To: blam
Recently I watched Sergey Eisenstein's "Ivan the Terrible". In one scene, during Ivan's wedding celebration, the Khan's ambassador arrives to inform him of the end of the truce between Muscovy and Kazan. He then produces a jewelled dagger for the Russian Tsar to commit suicide with, if he wished to prevent war. The Mongol (Tatar) summed up the arguments with a big hand "Kazan is Big" and then his little finger "Moscow is small".
Probably not historic, but interesting nonetheless.

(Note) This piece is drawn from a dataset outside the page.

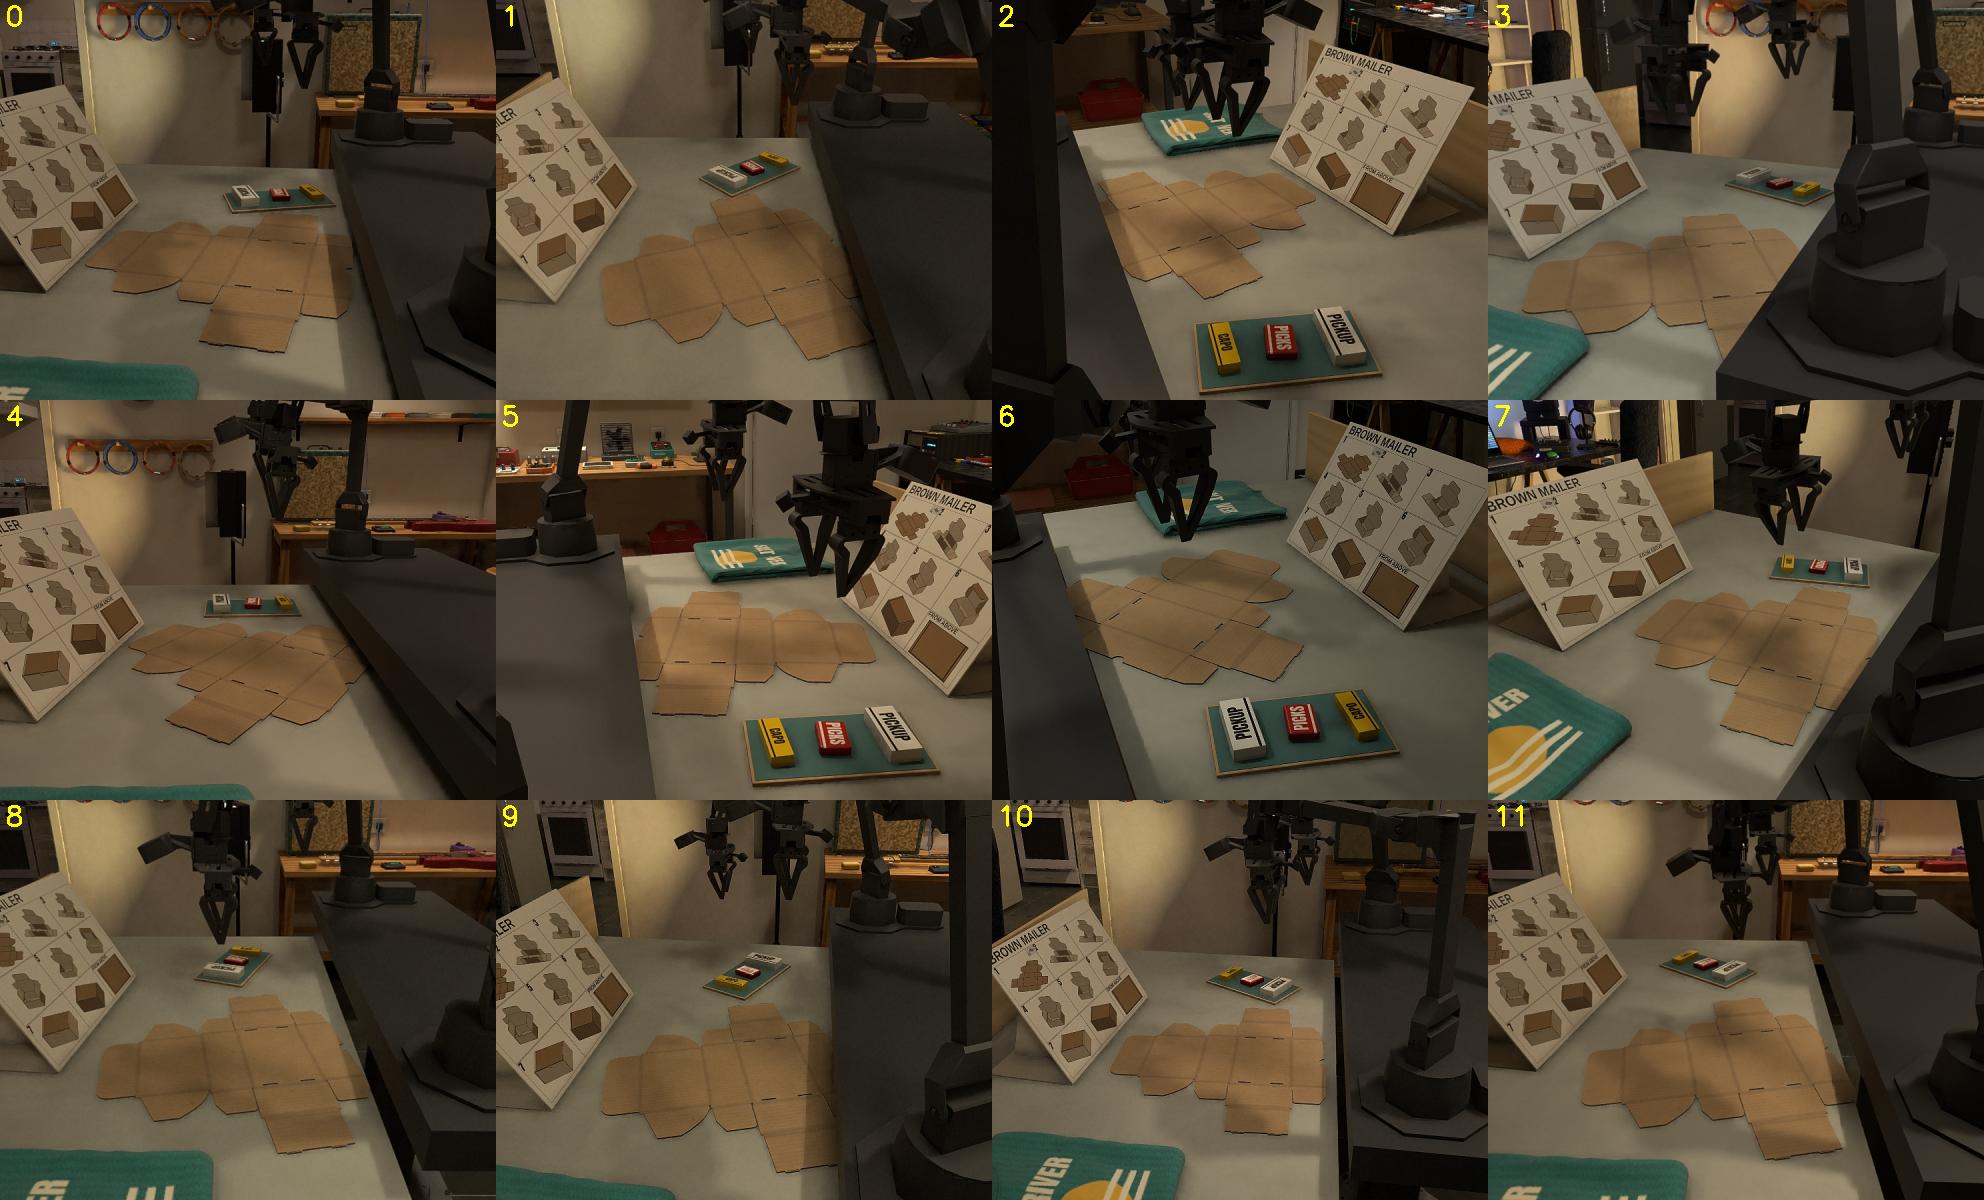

Also, during the seige of Kazan, captured Mongols were tied to stakes in front of the gate and told to beg their comrades to surrender. They refuse, and a Mongol chieftain orders archers to shoot them, since: "It is better that they die at the hands of their brothers, than by the infidels."
To: struwwelpeter
I was deployed to Uzbekistan 2003-04. I listened to beautiful English-speaking Uzbek girls tell me what a great man `Temujin' was. Genghis Khan, they said, was only a title. An older Uzbek woman observed, sadly, "That's our problem here in Central Asia: the only people we truly admire are poets and conquerors."
These young women spoke several languages, were Western oriented (and clothed), hated and feared Taliban-style Islam. But if I noticed an Uzbek with blond hair, that according to them was a legacy of `Alexander the Macedonian'. Another conqueror.
No sign of the Uzbek Adams or Jefferson or Madison.